In response to a proposal by Brazilian former Environment minister and senator Marina Silva, minister Dilma Rousseff, president Lula's chief of staff and the head of the Brazilian delegation at the COP-15 in Copenhagen, said that such a contribution of 1 billion reais (US$ 571 million) as suggested by Silva for an international climate fund wouldn't mean a thing.
Rousseff used the Brazilian expression "nem faz cosquinha," which means literally it doesn't evenÂ tickle. Marina Silva is among the 700 Brazilians in Copenhagen, making for the world's largest delegation at the global warming meeting.
The Green party senator suggested that Brazil should participate in a fund to finance actions against global warming in poor countries as a way to "ethically embarrass" the rich countries compelling them to also contribute. "Brazil, which has loaned funds to the IMF, can pitch in with 1 billion.

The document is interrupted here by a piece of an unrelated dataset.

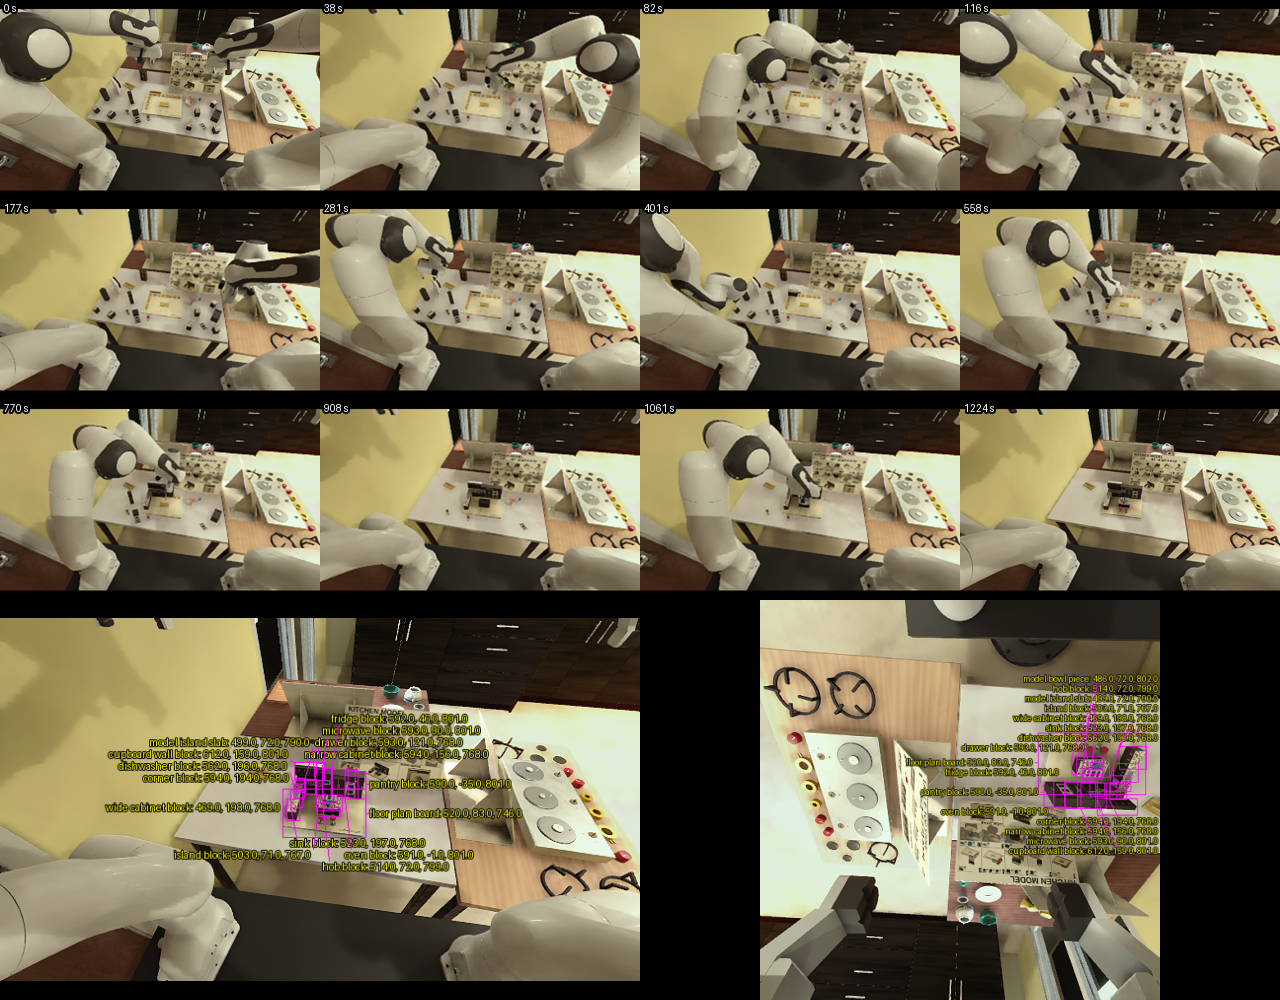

It could be more and I wouldn't be saddened by that," said Silva.
"1 billion are a pittance," argued Rousseff. "The values are around US$ 120 billion, US$ 150 billion. There are talks of US$ 500 billion," said Dilma, "We can not just make a gesture. What we need are real, practical, committed, measures," added the minister.
The governor of São Paulo, José Serra, from the opposition party PSDB, also defended the idea that Brazil loan money to the poorest countries.
"Brazil should help," the governor said, "because if Brazil is willing to do it, and it is a developing country, this will undoubtedly increase the political pressure on developed countries, which are the ones responsible for the world's big pollution, which are the main culprits for the greenhouse effect. This will bring pressure for them to present substantial resources," continued Serra.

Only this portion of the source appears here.